Mail Archives: djgpp/1994/11/04/22:37:49
Dag Nummedal writes:
The point was to get GCC to change its interneal represantation of the token
0, used in a pointer context. That is:
int *p = 0
would in assembly make p point to a high memory location, not to memory
location zero.
This way only badly broken C-code, that assumes that:
int i = 0
can be cast to a null pointer, would fail.

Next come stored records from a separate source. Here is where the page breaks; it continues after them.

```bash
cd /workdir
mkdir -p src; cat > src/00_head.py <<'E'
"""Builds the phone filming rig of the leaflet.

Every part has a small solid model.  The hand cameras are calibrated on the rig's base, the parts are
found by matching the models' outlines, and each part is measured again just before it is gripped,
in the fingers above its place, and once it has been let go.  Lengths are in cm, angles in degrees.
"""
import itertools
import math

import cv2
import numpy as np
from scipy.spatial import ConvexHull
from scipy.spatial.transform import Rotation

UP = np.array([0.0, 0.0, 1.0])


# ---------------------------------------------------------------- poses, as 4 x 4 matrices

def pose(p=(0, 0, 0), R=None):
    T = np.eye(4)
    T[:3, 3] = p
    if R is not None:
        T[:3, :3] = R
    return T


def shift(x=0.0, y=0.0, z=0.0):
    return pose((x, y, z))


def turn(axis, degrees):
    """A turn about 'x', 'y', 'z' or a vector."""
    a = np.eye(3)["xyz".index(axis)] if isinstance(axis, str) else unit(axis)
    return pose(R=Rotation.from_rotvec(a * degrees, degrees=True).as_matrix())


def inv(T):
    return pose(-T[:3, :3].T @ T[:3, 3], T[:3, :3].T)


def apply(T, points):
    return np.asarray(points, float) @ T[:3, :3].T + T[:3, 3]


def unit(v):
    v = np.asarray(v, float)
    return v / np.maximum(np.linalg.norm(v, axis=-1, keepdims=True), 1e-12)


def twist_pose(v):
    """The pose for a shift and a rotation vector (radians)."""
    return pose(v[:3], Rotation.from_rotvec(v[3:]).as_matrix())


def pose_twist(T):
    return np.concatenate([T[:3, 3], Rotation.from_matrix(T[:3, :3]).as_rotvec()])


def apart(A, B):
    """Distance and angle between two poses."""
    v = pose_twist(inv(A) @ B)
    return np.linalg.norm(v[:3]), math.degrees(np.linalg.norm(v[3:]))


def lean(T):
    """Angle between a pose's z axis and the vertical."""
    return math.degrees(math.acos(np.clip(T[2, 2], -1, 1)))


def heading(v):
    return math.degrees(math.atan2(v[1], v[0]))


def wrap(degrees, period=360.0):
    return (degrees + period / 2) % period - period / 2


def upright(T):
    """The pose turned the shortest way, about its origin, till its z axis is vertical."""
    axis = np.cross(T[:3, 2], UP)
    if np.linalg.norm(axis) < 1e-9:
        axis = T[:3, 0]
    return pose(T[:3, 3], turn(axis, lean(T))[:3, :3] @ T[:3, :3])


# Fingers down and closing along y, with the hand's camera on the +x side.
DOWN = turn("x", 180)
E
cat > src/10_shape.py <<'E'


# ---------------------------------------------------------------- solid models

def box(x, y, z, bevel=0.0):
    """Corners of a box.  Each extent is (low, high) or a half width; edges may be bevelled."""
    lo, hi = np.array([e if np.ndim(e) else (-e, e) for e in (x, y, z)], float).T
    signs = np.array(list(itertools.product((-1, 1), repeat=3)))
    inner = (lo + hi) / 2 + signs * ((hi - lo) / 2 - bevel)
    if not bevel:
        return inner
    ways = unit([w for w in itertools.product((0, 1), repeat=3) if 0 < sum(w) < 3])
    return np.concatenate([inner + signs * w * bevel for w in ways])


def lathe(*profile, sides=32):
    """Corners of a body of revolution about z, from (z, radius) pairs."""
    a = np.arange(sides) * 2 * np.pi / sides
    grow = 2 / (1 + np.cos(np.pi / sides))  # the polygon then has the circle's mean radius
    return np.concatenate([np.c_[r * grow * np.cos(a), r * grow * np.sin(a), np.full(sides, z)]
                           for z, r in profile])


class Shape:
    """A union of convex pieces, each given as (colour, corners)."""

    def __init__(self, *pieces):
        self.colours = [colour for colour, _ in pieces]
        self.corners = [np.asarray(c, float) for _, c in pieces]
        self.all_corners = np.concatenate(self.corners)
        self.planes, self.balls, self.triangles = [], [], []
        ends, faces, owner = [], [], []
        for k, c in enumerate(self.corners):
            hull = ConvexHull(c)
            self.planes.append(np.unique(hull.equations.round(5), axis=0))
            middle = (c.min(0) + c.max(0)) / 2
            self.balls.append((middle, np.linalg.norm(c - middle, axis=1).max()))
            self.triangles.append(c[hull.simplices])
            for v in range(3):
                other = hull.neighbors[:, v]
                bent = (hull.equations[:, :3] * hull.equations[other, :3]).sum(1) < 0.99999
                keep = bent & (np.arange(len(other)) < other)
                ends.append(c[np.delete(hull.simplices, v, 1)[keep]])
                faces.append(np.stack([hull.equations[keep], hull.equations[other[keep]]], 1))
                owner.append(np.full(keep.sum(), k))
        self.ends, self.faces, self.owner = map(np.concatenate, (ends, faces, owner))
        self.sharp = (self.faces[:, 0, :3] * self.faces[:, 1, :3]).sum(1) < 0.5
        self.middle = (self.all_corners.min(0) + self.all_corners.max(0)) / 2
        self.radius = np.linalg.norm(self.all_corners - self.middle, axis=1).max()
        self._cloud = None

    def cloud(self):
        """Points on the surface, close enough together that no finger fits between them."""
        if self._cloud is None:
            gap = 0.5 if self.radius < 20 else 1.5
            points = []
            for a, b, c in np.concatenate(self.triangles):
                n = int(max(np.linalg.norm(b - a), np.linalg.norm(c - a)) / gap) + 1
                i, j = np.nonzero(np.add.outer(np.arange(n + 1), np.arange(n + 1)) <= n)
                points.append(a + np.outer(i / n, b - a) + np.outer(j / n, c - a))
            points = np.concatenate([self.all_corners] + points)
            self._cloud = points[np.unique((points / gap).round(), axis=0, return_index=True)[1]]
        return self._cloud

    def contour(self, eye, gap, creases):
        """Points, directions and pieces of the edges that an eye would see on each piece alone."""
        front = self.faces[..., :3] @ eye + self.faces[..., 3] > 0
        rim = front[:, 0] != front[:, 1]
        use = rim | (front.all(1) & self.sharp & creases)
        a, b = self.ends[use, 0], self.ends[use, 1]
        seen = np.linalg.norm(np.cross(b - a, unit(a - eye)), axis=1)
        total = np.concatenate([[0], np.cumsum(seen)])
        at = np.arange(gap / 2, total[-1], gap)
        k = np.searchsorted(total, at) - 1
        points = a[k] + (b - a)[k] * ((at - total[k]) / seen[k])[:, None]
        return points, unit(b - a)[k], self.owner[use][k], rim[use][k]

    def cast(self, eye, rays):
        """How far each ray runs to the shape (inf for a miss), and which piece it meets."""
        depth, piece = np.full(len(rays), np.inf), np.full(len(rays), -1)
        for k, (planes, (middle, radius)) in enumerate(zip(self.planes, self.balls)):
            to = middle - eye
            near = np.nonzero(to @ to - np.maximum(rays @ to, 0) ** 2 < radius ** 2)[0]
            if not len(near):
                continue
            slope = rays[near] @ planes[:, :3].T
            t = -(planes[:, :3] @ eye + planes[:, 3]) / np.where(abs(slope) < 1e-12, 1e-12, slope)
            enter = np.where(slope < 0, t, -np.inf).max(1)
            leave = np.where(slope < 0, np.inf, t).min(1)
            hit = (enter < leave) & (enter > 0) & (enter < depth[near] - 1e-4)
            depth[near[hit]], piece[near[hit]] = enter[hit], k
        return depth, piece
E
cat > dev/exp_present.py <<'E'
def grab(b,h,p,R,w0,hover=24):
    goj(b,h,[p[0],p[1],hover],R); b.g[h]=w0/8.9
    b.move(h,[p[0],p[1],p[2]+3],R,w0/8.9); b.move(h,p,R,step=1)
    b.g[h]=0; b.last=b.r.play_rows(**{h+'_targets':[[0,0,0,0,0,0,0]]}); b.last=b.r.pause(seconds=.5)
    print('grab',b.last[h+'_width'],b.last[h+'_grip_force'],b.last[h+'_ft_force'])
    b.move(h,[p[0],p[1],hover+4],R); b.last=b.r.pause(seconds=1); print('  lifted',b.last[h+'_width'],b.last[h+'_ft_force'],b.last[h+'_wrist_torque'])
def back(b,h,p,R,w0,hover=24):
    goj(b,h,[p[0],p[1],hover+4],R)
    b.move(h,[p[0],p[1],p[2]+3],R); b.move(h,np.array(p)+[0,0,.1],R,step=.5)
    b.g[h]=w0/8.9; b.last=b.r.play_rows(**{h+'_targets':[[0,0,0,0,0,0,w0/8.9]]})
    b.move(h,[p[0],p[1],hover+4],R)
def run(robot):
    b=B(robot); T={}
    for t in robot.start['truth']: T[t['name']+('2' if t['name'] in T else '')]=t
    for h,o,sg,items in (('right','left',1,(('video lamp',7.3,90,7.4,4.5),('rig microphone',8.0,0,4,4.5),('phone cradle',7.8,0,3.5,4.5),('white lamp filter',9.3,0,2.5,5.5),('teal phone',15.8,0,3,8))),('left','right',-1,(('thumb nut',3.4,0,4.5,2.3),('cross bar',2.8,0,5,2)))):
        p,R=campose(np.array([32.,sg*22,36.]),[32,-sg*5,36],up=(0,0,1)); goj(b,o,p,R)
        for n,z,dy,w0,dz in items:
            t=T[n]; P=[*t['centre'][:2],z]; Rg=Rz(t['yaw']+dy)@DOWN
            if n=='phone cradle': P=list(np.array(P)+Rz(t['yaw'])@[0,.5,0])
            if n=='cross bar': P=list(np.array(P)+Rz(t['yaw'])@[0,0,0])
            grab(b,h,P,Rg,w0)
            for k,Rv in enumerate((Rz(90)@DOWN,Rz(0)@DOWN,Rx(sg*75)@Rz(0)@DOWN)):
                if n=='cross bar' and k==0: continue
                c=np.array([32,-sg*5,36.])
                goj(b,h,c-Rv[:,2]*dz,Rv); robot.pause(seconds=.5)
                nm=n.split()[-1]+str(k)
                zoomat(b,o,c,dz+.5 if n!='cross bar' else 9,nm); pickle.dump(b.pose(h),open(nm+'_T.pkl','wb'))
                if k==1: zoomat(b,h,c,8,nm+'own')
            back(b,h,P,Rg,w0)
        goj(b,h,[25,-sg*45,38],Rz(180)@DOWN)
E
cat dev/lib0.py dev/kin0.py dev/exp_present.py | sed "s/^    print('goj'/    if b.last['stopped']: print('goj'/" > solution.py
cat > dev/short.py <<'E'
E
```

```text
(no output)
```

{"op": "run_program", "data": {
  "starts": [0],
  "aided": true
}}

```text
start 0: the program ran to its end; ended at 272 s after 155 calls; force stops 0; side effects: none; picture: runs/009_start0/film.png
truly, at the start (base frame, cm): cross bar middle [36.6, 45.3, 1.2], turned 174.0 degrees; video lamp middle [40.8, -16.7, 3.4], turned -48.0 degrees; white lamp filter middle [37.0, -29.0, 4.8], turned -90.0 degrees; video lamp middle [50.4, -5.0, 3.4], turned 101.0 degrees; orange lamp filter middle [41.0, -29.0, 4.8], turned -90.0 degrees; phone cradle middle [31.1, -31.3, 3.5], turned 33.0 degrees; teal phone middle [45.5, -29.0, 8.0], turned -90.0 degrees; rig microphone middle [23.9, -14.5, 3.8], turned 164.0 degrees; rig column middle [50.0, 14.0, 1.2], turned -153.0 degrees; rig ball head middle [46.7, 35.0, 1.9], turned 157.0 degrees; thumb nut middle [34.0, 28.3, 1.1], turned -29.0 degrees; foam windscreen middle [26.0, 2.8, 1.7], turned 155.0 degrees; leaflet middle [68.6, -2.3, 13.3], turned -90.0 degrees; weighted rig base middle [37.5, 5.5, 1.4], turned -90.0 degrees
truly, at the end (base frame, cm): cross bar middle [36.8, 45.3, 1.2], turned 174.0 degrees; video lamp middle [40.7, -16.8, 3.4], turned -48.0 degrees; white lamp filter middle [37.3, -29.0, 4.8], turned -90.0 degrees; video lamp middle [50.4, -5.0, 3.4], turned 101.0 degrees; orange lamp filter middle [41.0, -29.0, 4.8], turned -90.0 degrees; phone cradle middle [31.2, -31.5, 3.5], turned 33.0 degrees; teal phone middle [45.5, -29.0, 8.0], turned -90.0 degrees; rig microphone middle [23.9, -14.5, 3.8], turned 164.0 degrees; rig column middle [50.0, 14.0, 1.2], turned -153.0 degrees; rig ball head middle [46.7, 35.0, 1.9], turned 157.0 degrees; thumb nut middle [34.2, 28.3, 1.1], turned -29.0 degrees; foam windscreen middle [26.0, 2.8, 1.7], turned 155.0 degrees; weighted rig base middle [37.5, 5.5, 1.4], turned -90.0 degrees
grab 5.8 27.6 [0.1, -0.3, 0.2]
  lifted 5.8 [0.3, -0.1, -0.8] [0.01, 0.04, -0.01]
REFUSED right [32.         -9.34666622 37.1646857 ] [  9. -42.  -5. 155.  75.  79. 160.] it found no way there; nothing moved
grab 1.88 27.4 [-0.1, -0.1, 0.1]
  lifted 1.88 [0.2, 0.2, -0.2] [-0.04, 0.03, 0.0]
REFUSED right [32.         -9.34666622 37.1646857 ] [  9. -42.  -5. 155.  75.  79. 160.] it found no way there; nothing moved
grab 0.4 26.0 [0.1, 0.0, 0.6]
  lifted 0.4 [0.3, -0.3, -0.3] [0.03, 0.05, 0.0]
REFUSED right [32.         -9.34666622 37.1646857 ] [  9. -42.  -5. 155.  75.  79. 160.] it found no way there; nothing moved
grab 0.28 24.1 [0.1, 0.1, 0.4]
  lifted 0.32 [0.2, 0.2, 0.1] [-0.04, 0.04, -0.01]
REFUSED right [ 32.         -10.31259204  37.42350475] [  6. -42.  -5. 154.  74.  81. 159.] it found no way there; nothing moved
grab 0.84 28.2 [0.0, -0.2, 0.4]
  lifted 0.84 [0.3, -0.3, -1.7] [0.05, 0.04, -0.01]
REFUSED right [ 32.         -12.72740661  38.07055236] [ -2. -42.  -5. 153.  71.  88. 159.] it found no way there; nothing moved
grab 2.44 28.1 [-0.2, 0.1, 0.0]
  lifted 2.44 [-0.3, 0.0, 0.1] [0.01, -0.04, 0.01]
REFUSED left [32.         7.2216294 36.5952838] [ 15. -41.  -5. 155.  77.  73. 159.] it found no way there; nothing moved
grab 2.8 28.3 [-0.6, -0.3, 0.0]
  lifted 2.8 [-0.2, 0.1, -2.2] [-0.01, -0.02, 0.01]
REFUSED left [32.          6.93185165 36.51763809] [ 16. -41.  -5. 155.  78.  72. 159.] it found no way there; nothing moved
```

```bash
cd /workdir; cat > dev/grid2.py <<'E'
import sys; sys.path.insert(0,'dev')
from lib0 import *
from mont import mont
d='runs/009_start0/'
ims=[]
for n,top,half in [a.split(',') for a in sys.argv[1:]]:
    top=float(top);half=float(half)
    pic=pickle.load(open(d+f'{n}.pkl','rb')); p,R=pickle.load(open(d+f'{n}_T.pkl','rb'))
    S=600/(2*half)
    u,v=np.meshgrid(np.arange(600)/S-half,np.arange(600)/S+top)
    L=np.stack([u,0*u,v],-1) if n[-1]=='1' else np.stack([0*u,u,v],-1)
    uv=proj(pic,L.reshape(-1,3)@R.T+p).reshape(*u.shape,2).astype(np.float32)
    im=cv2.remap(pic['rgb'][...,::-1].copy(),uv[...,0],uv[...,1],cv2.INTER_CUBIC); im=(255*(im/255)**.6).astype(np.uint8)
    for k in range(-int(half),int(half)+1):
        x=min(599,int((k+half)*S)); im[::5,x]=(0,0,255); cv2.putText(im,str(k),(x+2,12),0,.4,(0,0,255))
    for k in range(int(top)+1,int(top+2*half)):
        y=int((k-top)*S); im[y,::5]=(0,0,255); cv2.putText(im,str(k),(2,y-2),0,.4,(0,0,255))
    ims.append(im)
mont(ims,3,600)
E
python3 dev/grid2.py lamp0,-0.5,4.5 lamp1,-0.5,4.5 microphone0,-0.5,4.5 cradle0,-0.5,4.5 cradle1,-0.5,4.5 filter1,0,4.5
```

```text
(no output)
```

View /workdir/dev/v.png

I don't have access to a "modern" C-specific reference at the moment,
but according to Stroustrup "The C++ Programming Language" 1e (1986):
A pointer may be explicitly converted to any of the integral types
large enough to hold it. ... The mapping function is also machine
dependent.... An object of integral type may be explicitly
converted to a pointer. The mapping always carries and integer
converted from a pointer back to the same pointer, but is
otherwise machine dependent.
Something like these rules has to be enforced, or systems programming
(specifically, memory-mapped device drivers) can't be done in C. So I
guess that code which searches for a video buffer (eg) and returns an
integer value which is the absolute address of that buffer (hardware
addresses are *not* C pointers) must therefore return
(int) (void *) 0
to indicate "not found". (A pretty good trick if that code was
written in another language.) Code checking for it does something
like
switch (address) {
((int) (void *) 0):
/* didn't find a video buffer */
break; /* etc */
Otherwise it's "badly broken." What you're saying then is that 0 is 0
except when it's the inverse of (void *) 0. A programming language is
supposed to make life easier for humans, not for compilers and
automatic code verifiers.
(It occurs to me that the semantics of a cast are not the same as
the semantics of initialization, and therefore the above code doesn't
necessarily work, either. Maybe it could be made to do so, but if not
we need to define an otherwise unused variable to do this:
void * const null_pointer = 0; (int) null_pointer
gaaaakkk. This may be unbroken code but it looks like a pretty broken
language to me.)
I agree that for portability's sake, the above is necessary. I
can imagine that there could be machines where it makes sense for some
reason to put NULL somewhere other than address 0. But the
convenience of having 0 mean 0 in the context of the argument of the
conversion (type *) 0 seems overwhelming to me. If you don't like
this, then define a new keyword (NULL would be a good candidate except
lots of code seems to use it to mean "false") which means what we
currently call a NULL pointer, and disallow the use of *any* integral
value to mean NULL pointer.
I understand the logic of saying that in a program "0" is just a
token, and the internal representation can be whatever you want. But
I think it's an unfair burden to place on everyday programming: "is
this an integer or is it the special token used to represent null
pointers in initialization and comparison? oh yeah, it is."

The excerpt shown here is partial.